Amid the din or debate over recent anti-theistic books by Richard Dawkins, Christopher Hitchens, Daniel C. Dennett, and Sam Harris, I catch one recurrent strain that bothers me. These critics do not merely decline to accept arguments for God’s existence. They do not merely lament the great evils done by religious people and for the sake of their religions. They seem to go a significant step farther and declare that religion is inherently evil, and, worse yet, that it is the root of humanity’s problems. Call it a Utopian atheism that “imagines” John Lennon’s faith-free world as a paradise.
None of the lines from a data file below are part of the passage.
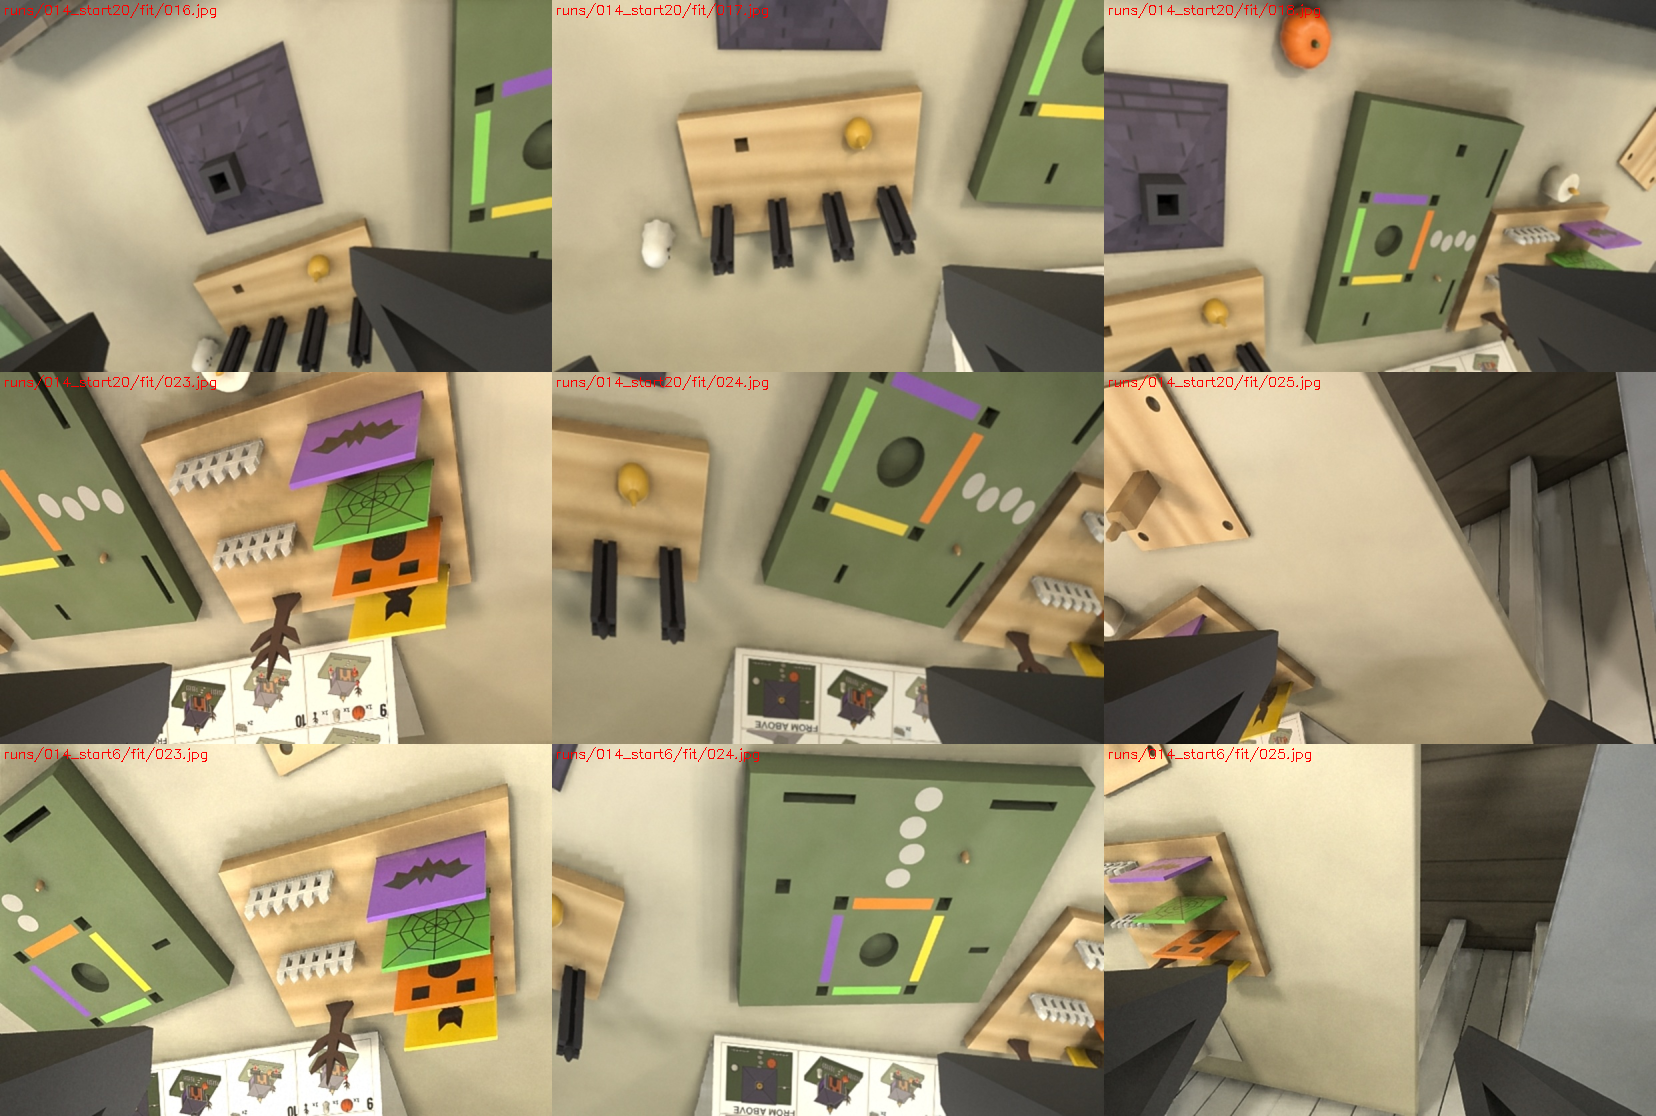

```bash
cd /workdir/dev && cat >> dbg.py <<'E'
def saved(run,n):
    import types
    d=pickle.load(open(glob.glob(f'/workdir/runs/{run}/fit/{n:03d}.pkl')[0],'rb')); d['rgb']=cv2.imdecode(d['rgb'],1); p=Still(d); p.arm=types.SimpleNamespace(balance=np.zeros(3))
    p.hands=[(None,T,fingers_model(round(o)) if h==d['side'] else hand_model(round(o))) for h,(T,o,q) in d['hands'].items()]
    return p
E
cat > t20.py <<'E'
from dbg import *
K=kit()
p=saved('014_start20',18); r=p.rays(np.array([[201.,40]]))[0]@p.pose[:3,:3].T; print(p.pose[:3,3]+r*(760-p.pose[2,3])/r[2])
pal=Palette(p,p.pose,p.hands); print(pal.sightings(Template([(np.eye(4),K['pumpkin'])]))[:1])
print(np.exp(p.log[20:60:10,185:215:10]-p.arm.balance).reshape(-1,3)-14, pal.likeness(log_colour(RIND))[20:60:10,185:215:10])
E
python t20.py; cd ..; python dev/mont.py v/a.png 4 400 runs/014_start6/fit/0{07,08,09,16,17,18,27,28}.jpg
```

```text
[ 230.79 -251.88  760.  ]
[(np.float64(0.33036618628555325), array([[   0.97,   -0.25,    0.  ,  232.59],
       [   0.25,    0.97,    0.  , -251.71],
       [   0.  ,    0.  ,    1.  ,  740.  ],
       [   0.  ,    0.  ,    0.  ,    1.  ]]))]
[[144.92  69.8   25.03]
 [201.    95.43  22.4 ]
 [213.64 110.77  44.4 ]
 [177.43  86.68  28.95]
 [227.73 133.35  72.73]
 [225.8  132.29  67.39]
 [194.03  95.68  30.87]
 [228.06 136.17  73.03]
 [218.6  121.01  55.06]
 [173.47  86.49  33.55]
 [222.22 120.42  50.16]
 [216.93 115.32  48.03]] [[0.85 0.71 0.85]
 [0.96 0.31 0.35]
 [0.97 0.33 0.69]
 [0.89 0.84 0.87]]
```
And it strikes me that I have heard something much like this before. What was it? Oh yes: the fundamentalist belief in Satan, the anti-panacaea, the source of all ills. Satan, without whom no evil would infiltrate existence, without whom evil, to borrow Hitchens’s term, would not “poison everything.” Some regard fundamentalism as pessimistic, seeing evil crowding everywhere, lurking behind every bush, as Young Goodman Brown did. Paranoid, yes, but pessimistic, no. Instead, I should say fundamentalists are naively optimistic. How simple a matter, in principle, to cure the world’s ills: get rid of Satan. “Cast out the scorner, and dissention will go out,” Proverbs tells us. And Satan is the Big Scorner, the one who pitches apples of discord everywhere, like hand grenades, in every direction, every chance he gets. If we could just stop him, like silencing a loud-mouth dog late at night, we could all go peacefully back to sleep.

I hardly need point out, that is to scapegoat Satan. Believing in the devil at all, as Feuerbach explained, is a refusal to take responsibility for our own actions and urges. God, too, is a scapegoat: upon him we pile our own greatness, our own virtues, because we are too lazy or too cowardly to bear them on our own shoulders.

If not for Satan, everything would be peachy. Once, in 1978, just after the Jonestown horror, I was chatting with a Professor of Missions at Gordon-Conwell Theological Seminary. (Incidentally, he had once pastured a church for English speakers in Afghanistan—until the local savages tore it down.) He said to me, “Bob, don’t you think this Guyana tragedy attests the reality of Satan?” I replied, “No, Dr. Wilson, I’m afraid I don’t. What it attests is the perversity of human nature.” I only wish we required a handy devil to explain these things! I only wish evil was such a mystery that we had to posit some unseen, non-human source, to account for it. But we don’t.

Don’t get me wrong. It’s not that I deny there are suprahuman agencies that screw things up for us. These are not the devil, but the similar myth of the Principalities and Powers. In sociological terms, there are corporate entities that we humans create, and which begin to run on their own steam till they do not need us and they rule us instead of serving us. Bureaucracies of various kinds are a prime example. Public Opinion, Big Business, Big Money, the Vatican, the Military-Industrial Complex, etc. These are powerful human creations run amok—like the Frankenstein Monster. It’s no longer possible to shut them down and correct them. But they, too, are our fault. There is no devil to blame.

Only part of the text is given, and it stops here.